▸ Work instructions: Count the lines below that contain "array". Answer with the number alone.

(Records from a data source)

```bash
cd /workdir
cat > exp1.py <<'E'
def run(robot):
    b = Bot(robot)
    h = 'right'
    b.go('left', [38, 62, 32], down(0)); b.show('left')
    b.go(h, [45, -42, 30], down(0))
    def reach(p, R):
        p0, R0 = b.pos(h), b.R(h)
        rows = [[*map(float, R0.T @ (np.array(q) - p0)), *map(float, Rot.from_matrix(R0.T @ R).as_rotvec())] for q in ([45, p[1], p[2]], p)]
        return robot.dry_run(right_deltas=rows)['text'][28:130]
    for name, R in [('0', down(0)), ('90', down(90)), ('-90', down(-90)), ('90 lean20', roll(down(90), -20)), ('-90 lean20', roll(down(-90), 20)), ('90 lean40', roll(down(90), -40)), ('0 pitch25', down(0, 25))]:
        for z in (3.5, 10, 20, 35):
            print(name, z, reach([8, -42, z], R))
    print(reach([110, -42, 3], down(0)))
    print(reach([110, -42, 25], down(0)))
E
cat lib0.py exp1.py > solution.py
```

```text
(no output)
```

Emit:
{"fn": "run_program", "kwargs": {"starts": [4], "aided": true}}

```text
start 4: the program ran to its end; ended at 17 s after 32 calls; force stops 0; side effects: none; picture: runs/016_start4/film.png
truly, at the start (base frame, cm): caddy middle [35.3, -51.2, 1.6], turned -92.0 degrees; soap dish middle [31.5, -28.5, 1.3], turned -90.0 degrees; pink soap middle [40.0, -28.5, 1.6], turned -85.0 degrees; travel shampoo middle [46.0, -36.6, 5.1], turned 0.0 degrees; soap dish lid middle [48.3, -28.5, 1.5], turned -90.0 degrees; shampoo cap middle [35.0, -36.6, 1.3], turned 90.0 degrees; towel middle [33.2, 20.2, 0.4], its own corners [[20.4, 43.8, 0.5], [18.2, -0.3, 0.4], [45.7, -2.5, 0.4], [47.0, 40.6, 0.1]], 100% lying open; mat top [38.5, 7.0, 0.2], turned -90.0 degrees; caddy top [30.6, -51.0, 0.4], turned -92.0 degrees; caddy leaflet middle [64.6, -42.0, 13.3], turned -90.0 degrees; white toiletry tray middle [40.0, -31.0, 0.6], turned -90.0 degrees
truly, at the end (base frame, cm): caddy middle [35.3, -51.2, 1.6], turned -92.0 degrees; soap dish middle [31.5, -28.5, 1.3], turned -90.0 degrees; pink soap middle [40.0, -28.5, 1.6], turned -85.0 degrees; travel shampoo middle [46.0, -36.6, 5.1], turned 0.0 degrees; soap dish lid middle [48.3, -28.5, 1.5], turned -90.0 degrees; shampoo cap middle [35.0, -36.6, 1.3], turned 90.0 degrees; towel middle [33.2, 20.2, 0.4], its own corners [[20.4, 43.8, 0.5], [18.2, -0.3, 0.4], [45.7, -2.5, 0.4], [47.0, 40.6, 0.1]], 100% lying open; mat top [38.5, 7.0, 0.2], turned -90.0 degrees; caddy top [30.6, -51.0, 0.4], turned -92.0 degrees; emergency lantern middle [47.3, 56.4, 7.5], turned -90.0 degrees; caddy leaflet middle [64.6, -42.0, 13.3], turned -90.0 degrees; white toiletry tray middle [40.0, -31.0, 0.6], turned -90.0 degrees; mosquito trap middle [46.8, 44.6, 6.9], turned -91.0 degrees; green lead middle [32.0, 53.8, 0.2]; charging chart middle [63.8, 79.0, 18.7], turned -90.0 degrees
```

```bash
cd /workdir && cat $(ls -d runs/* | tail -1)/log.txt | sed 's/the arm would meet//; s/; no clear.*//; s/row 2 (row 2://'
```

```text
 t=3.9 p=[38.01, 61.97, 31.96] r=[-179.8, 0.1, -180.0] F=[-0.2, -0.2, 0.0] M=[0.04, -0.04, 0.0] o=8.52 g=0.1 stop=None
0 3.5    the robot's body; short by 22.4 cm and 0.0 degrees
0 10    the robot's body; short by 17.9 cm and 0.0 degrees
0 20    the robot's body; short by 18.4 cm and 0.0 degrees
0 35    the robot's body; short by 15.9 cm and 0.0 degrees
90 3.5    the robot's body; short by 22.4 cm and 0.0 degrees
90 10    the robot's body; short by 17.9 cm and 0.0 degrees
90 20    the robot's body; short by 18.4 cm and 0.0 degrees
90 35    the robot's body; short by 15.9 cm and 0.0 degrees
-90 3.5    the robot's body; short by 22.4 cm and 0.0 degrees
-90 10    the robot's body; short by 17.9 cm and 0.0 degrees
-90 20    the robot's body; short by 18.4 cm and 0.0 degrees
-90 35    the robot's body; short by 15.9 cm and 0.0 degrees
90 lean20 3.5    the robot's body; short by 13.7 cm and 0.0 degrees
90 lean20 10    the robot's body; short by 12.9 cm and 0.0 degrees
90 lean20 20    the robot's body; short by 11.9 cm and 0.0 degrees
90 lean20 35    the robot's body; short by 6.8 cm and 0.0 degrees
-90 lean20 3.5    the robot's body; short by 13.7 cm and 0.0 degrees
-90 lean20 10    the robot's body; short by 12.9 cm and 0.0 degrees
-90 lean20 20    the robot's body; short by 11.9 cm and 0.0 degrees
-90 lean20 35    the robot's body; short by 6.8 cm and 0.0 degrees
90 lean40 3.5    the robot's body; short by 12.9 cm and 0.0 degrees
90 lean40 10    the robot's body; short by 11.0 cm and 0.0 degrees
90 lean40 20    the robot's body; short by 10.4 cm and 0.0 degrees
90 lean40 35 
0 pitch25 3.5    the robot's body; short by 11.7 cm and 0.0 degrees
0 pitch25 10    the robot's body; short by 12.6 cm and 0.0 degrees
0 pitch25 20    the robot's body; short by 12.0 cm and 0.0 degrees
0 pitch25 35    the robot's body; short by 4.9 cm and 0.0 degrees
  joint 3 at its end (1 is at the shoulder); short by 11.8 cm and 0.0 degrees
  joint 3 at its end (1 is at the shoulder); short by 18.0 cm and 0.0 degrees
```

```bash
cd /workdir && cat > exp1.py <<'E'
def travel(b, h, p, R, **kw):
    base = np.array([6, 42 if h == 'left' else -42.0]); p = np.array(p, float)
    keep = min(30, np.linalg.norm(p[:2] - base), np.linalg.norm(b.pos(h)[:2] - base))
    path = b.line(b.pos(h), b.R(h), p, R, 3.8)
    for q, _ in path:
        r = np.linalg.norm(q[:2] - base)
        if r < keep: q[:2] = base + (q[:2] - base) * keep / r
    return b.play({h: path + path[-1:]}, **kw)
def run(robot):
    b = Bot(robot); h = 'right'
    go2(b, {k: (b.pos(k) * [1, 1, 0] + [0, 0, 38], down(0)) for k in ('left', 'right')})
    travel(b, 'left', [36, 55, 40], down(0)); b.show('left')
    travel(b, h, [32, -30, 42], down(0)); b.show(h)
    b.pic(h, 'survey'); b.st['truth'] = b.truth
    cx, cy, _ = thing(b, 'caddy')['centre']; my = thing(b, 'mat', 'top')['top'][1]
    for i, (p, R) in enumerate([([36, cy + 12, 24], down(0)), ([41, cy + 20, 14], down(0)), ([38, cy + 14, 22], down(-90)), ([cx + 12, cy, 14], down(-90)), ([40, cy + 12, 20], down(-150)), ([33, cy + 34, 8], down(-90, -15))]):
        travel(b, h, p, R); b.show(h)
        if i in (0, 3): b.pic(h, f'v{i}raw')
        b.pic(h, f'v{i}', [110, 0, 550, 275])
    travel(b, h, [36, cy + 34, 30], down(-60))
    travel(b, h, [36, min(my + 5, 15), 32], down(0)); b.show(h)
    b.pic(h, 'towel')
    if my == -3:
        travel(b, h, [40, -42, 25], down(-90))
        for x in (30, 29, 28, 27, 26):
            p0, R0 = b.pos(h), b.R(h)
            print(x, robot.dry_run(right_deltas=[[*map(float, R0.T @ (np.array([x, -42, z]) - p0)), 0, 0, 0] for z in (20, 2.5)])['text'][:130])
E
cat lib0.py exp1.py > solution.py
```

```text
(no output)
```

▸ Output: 3